A 72-year-old man will face court next month after he was allegedly found in possession of counterfeit currency at Evans Head.
His arrest follows a police investigation after a number of counterfeit notes were allegedly used at licensed premises in the town on Saturday.
On Tuesday, police arrested the man at Ballina police station.
He was subsequently charged with utter counterfeit currency and possess prohibited currency.
The man was granted conditional bail and will appear in Ballina Local Court on Thursday, 26 November.
Anyone with any information about the use of counterfeit notes in the Richmond area is asked to contact local police via Crime Stoppers on 1800 333 000.
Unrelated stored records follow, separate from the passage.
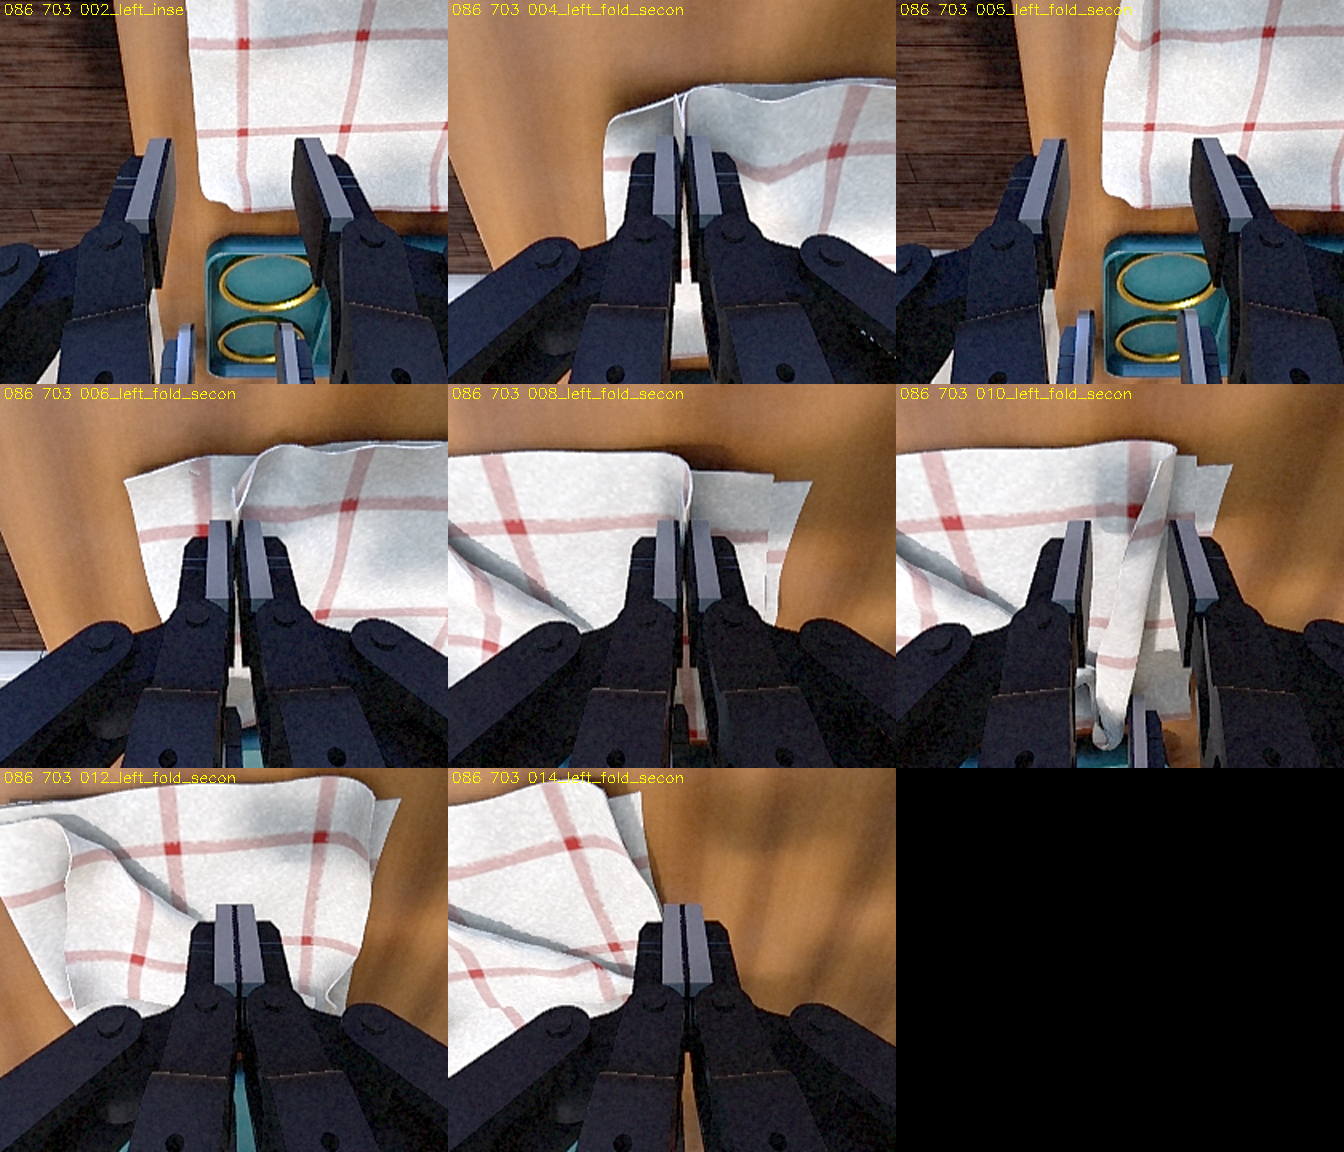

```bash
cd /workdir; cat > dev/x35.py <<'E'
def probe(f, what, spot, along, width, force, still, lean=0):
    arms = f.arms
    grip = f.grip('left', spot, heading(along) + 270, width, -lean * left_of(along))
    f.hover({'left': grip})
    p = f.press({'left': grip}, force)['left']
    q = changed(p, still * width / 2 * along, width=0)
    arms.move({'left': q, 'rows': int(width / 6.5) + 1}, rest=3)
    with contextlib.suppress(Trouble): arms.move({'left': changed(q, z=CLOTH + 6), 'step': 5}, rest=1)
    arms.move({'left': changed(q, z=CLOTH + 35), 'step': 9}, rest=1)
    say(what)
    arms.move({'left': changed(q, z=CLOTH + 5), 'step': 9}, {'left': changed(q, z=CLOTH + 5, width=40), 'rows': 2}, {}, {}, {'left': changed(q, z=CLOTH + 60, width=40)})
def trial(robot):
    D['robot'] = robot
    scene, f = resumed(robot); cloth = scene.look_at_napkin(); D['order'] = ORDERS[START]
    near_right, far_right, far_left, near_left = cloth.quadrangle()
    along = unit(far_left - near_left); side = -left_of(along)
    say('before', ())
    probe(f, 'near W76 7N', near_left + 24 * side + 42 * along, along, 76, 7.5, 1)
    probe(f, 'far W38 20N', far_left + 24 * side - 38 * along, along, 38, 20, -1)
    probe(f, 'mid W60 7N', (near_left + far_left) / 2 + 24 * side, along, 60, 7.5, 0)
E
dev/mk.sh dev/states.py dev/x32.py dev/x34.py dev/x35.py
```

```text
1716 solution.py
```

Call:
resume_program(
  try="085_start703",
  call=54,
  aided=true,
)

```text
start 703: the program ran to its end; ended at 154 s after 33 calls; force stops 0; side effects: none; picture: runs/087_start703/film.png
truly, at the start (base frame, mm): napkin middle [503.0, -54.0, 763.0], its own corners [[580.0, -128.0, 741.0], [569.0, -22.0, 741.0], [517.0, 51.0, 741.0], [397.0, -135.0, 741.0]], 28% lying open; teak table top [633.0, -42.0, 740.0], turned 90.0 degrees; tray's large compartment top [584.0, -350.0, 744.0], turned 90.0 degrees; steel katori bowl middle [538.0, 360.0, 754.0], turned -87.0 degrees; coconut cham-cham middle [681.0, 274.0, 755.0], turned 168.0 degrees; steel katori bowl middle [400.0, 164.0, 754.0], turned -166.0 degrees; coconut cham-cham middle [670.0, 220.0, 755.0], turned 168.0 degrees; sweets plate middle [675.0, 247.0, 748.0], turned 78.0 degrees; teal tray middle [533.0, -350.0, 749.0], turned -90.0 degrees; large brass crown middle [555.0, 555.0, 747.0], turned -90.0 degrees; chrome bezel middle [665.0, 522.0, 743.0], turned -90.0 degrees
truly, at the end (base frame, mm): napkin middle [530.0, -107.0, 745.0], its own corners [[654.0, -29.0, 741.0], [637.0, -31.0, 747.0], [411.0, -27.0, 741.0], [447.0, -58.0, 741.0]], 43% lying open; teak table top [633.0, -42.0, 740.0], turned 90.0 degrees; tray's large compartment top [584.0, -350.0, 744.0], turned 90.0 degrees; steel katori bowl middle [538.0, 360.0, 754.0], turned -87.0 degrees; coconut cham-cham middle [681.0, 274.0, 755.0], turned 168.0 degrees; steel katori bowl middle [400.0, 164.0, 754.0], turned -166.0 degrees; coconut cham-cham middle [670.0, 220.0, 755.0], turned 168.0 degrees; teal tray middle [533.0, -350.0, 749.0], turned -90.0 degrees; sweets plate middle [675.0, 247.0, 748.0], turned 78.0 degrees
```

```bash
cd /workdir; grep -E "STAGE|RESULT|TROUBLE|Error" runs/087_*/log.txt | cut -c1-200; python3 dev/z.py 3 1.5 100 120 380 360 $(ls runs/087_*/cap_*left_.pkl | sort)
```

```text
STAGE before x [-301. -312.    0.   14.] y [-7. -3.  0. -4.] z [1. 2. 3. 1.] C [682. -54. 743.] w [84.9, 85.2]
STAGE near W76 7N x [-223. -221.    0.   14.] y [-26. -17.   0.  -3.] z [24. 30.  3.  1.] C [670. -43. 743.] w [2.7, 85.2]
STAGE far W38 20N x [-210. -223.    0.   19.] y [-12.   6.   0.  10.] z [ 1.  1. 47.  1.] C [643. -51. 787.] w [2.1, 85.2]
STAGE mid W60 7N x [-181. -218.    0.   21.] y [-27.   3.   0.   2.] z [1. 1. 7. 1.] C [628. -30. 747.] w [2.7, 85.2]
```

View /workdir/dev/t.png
Meanwhile, police are urging all local business owners to be vigilant with money transactions.
Australia’s banknotes have a range of security features that can be used to check if they are genuine.
The banknote should be printed on polymer (plastic) and the clear window should be part of the banknote, not an addition.
Also, you should look for the Coat of Arms and the Federation Star when the banknote is held up to the light.
A ‘scrunch’ test will also distinguish polymer notes – which will flatten automatically – and counterfeit paper notes which often won’t.
Another way of checking is to try to start a small tear in the note.
Real currency won’t tear easily, while fake currency often does.
Anyone who comes into contact with suspicious notes is asked to handle the note as little as possible and store it in an envelope.
They are asked to note down any identifying features such as personal descriptions and vehicles used by them, and promptly notify police.
As a reminder, you are well within your rights to refuse to accept a banknote if you have concerns about it.